As time passes, that cooling makes computing more  efficient, as we looked at in our civilizations   at the end of time series, people might save their  fuel for the Dark Age 100 Trillion years from now   where they’ll get more efficiency from it.  We’re not contemplating Faster Than Light Travel   or Time Travel today, though odds are if you’ve  got one you’ve got the other, and hiding at the   Edge of the Universe in a Temporal Sense, at the  End of Time or back at the Big Bang is certainly   an option. The Period of 380,000 years after the  Big Bang until the Surface of Last Scattering,   when Cosmic Microwave Background Radiation  was originally emitted, is an even place   to hide than inside a Star, another concept we’ve  contemplated as an option for a sanctuary before.  Still, to return to why you need to hide, I can  see some astronomical bounties being offered if   someone stole the Shroud or the Black Rock, and  interstellar empires might consider offering   someone an entire planet of their own to be  a modest bounty compared to their economy.  Of course, someone choosing to hide need not  necessarily be making a realistic estimate of how   much people want them. It might be that they were  an infamous pirate with a big price on their head  

but nothing that motivated any real searches,  nonetheless, they think they need to flee to   the edge of reality itself to have any chance.  So too, while we might imagine a genocidal race   hunting down survivors, or alternatively a  war crimes tribunal hunting down the fleeing   leaders of a genocidal regime, it's even easier to  imagine that the folks being hunted are paranoid   and perhaps even grow more so as time rolls by. So, why extragalactic sanctuaries beyond just   extreme paranoia? Well, they do offer  the advantage of being even more remote,   while at the same time, the basic principles  of deep space habitats still apply.   Indeed the gas density in the intercluster medium  – the region of space between neighboring galaxies   as opposed to intergalactic medium in general –  isn’t that much lower than in more barren parts of   a galaxy, for those opting to use a power supply  that consists of sucking in ionized matter to run   fusion, or black hole power generation.
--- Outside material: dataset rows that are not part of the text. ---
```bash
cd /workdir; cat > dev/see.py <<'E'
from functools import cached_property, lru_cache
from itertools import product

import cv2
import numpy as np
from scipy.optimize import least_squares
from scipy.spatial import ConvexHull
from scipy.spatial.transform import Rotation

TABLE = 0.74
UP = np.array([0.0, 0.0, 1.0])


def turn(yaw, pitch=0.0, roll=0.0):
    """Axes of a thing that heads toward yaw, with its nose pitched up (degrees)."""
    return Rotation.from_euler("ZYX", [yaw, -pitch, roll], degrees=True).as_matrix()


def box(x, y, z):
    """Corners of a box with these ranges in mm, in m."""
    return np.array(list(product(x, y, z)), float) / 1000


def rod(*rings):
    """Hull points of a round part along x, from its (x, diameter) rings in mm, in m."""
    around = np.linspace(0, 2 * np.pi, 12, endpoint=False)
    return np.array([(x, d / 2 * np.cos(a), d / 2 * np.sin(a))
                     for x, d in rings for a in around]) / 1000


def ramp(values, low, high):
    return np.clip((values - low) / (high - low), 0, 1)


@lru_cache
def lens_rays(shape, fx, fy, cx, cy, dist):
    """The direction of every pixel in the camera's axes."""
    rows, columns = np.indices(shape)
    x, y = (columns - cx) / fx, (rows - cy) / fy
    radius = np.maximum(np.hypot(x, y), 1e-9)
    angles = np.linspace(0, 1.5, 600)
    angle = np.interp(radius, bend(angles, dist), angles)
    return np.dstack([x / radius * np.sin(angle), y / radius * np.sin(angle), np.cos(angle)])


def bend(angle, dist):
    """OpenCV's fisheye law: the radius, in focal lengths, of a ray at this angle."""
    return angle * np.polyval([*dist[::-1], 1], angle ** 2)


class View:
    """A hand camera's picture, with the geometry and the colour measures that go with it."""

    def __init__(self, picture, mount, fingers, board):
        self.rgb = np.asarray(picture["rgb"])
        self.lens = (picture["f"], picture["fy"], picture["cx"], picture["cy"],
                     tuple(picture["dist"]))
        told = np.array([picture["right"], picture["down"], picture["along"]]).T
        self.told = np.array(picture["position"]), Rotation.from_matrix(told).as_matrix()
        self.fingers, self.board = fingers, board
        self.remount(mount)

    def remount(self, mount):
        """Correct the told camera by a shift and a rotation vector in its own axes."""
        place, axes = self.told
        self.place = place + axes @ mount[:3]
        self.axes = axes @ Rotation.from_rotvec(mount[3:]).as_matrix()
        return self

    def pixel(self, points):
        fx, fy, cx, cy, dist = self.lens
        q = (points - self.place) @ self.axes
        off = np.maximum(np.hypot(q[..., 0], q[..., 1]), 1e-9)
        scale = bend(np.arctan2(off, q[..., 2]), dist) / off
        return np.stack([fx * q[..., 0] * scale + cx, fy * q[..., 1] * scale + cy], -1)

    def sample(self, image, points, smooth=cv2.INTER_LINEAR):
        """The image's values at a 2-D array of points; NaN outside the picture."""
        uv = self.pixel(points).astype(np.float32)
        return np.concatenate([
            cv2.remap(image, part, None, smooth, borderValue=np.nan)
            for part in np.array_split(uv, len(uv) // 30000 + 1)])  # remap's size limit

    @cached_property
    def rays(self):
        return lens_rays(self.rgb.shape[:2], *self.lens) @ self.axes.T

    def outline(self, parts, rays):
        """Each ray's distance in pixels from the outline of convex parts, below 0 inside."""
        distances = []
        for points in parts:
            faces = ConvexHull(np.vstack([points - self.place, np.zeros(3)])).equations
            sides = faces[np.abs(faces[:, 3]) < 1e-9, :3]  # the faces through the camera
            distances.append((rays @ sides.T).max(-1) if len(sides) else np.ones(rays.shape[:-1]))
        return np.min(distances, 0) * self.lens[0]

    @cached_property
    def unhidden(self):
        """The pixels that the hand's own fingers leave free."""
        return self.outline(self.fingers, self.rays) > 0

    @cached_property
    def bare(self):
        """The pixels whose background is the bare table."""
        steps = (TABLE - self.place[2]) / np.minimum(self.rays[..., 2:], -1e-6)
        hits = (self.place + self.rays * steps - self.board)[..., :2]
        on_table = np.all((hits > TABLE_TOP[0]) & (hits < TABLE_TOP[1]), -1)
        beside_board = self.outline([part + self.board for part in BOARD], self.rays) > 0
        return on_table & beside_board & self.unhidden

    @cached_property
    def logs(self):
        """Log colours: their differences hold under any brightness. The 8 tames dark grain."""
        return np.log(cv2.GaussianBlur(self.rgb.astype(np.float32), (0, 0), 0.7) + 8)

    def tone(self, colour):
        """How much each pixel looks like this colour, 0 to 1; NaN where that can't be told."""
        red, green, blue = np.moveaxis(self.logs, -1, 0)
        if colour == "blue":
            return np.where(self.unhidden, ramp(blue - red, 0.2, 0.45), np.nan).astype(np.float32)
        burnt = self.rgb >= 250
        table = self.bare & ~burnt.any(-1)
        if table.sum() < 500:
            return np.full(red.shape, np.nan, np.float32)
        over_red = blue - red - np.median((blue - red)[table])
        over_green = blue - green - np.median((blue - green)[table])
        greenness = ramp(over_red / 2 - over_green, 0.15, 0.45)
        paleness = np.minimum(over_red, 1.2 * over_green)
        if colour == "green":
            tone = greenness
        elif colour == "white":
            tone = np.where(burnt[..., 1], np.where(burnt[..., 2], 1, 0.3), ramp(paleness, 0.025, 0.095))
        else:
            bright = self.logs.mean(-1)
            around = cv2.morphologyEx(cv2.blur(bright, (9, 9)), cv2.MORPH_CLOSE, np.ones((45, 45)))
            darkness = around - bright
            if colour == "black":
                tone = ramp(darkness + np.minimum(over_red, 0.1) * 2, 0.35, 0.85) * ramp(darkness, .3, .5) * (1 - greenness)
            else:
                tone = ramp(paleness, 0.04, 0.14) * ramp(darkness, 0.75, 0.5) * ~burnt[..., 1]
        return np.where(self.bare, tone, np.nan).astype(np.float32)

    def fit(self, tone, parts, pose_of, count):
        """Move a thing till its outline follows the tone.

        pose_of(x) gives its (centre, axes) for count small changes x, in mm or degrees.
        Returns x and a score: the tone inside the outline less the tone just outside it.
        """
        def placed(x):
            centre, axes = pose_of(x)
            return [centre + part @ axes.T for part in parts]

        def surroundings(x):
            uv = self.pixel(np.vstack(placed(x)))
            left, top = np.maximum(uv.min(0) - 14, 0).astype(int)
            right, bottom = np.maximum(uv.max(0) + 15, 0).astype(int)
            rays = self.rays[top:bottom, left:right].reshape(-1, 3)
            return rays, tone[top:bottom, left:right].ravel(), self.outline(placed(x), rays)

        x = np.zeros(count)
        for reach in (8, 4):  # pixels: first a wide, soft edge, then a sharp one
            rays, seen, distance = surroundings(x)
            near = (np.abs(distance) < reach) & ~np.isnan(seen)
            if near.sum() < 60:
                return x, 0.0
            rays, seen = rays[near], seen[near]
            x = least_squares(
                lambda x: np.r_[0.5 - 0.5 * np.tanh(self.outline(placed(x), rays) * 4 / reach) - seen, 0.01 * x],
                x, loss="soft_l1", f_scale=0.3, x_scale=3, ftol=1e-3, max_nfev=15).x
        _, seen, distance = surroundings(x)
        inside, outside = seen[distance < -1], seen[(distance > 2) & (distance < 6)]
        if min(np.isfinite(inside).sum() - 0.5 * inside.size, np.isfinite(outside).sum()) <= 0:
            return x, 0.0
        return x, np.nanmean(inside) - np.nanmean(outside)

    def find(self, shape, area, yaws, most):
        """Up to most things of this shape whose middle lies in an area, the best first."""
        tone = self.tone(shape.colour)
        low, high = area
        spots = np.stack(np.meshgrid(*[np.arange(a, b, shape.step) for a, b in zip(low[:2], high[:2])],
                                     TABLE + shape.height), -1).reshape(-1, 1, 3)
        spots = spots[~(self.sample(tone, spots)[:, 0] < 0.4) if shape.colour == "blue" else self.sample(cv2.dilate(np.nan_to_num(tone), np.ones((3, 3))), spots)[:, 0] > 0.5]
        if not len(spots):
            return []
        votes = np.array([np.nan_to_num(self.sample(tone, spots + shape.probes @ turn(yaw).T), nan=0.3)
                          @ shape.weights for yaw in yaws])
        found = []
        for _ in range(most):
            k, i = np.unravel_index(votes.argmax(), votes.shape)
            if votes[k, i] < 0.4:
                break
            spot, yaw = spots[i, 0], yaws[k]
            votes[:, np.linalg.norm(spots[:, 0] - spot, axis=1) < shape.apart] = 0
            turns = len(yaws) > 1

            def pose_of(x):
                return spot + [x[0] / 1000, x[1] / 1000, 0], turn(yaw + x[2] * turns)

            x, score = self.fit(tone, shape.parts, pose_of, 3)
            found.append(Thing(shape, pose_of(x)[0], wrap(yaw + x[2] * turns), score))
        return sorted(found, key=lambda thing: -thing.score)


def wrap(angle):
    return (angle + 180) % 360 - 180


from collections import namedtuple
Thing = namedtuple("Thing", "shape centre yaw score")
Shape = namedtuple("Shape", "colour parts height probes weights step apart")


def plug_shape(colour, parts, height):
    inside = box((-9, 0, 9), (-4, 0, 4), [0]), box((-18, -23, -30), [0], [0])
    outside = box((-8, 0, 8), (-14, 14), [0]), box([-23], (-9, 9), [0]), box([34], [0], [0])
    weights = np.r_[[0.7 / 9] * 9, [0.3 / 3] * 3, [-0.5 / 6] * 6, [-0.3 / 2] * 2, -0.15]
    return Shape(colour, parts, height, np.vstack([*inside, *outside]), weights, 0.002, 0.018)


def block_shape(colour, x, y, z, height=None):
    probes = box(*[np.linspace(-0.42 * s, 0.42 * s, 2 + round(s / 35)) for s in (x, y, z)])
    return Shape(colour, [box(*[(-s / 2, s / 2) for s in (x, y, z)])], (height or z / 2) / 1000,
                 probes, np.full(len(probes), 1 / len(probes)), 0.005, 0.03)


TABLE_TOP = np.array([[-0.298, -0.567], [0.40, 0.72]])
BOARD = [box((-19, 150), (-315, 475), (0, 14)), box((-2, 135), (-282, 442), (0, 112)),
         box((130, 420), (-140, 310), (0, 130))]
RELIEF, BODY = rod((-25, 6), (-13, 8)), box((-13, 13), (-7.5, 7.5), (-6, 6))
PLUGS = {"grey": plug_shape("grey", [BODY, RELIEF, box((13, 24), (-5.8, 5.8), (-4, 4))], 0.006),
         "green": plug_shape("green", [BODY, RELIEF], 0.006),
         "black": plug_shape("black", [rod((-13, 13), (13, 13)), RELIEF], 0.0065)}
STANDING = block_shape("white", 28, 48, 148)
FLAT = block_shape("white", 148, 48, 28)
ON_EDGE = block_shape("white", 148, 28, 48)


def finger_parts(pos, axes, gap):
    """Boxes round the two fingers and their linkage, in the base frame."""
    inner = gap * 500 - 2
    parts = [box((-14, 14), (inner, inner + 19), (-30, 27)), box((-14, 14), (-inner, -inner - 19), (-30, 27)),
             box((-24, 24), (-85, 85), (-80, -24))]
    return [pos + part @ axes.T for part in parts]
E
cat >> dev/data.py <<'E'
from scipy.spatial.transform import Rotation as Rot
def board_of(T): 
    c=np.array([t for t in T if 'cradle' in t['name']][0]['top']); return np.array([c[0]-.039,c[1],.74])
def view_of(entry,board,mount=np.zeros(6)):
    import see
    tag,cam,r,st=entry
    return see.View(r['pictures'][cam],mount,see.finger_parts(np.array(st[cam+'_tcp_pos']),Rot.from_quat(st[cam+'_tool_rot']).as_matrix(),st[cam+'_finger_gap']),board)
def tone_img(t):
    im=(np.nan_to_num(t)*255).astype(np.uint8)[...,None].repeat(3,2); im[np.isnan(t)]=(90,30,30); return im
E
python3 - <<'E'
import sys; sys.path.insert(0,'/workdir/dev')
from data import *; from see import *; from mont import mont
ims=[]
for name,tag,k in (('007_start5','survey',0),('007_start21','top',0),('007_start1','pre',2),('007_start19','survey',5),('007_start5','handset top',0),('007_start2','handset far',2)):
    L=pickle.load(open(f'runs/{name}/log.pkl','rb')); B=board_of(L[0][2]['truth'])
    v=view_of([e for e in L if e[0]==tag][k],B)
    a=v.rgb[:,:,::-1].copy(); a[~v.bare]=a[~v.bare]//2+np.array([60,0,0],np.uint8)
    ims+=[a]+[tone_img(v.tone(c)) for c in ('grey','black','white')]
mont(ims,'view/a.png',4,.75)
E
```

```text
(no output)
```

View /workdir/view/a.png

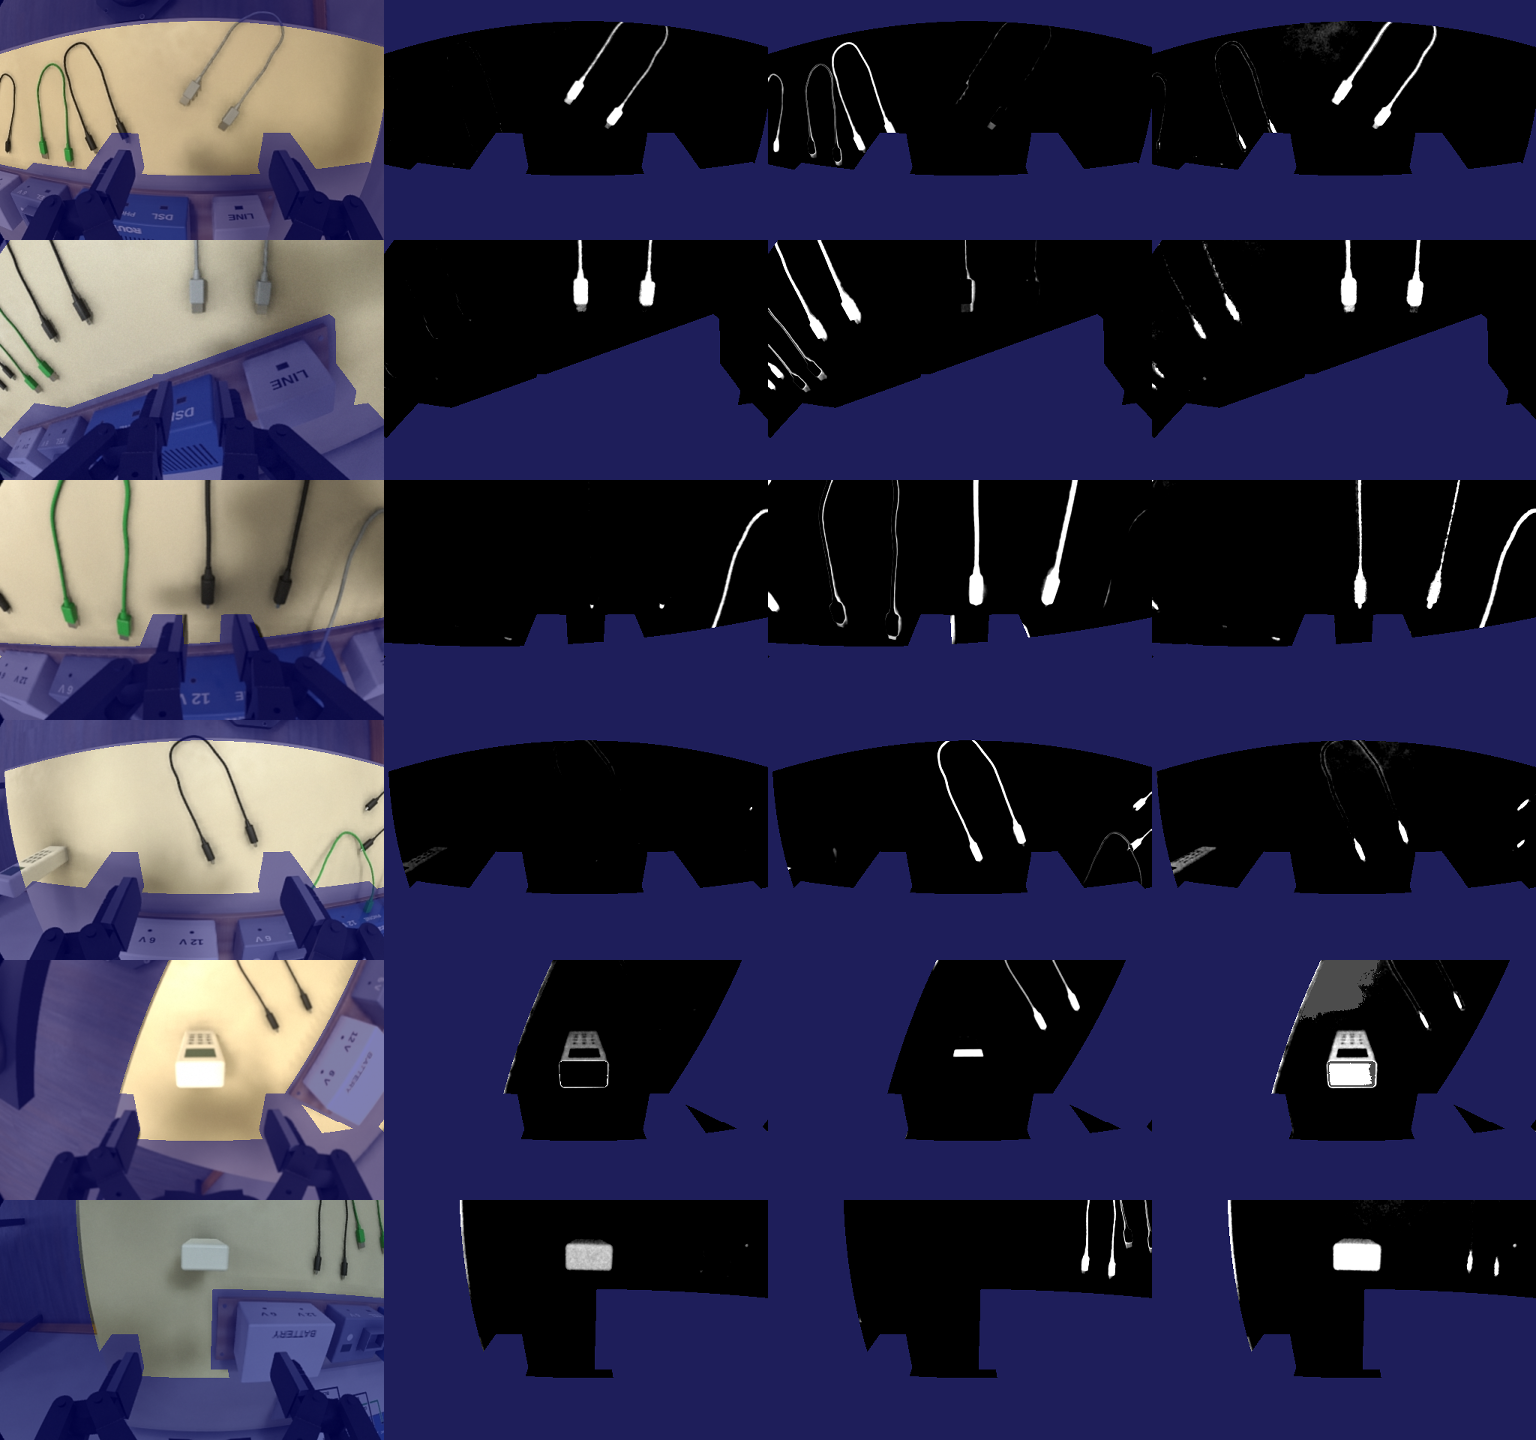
We also  hypothesized using dark energy or vacuum energy to   power your deep space habitats last week and that  would be just as effective outside of galaxies.  Indeed, anything running on dark energy  or vacuum energy would work just as well   anywhere in the known universe, even cosmic voids,  but those are only about an order of magnitude   less dense in terms of matter than the mean  cosmic density anyway. With sufficient technology,  

and potentially even just controlled  fusion, any of these places can be home.  Now, a couple months back, in our episode:  Lost Space Colonies, I pointed out that a   great place to hide would be on the rimward side  of one of the stars at the edge of our galaxy   or in intergalactic space. You put a statite there  to keep your facility pinned behind that star   relative to the galaxy, rather than orbiting it,  and it’s going to be very hard to find you there,   hiding on the dark side of the Sun, so to speak.  You’re hanging as close to a star as you can – and   that might even be effectively in its upper  reaches – so folks only see you if they just   happen to be leaving the galaxy and decide to  turn their telescope backwards to stare at the   backside of that star and watch close enough to  see the tiny fleck of your space habitat there.  Which they might do. Unlike interstellar  space, anything near a star or big object,  

represents a tiny fraction of preferred  space or valuable real estate,   including stars and black holes, and barring  travel time, it’s almost easier to search all the   interplanetary regions of an entire galaxy than  the interstellar space of just a few star systems,   but you are now contemplating million-year  hunts, not just multi-generational ones.   The other problem is that such places  are valuable real estate, so, eventually,   someone is going to want to colonize it, but the  same is fundamentally true of interstellar space   if one waits long enough and civilization  can colonize it usefully, which is implied   by your being able to live there indefinitely  too. If you can live there, so can others. Timelines matter a lot, because, as we noted in  Deep Space Habitats, a small cylinder habitat   is quite capable of powering itself for  longer than Earth’s life around the Sun,   potentially far longer, just by having an  equal mass of fusion fuel as it has station,   and that fuel is vastly more abundant than the  raw materials for building habitats themselves.   Ironically, the kinetic energy the  ship, or habitat, or raw materials,   needed in order to get out of the galaxy, moving  at roughly .2% of light speed, represents fuel   needs greater than the habitat or ship would  need, to run life support for potentially   a million years or more, maybe a lot more. Now, it is important to understand that escaping  

the galaxy and escaping our gravitationally bound  cluster of galaxies isn’t quite the same thing,   and the appeal of the latter is that once you get  out into the true deep, the dark energy of the   Universe’s expansion is going to aid your escape,  and you don’t really need to bother slowing down,   once you feel confident you’ve reached the  point where your speed plus the Hubble Expansion   is going to carry you beyond search, you can  just spread some sails out to slowly gather   intergalactic gas and dust, very slowly  decelerating you while adding to your fuel   reserves. This is going to be a long process  at every level, billions of years perhaps or   even more, but it’s worth remembering that you’re  probably talking hundreds of thousands of years of   travel to get out of your galaxy and maybe a lot  longer if you’re trying to be stealthy about it,   not moving faster than other natural objects.  Though you might not be aiming for stealth.  To illustrate the options, let’s consider a  protracted flight scenario. We’ll begin sometime   in the 42nd Millenia, in a case where there are no  aliens, but where humanity has already colonized   and diverged so much that its various offspring  and creations might as well be alien. Indeed,   even in the Sol System, the trillion minor worlds  host millions of different sentient species.  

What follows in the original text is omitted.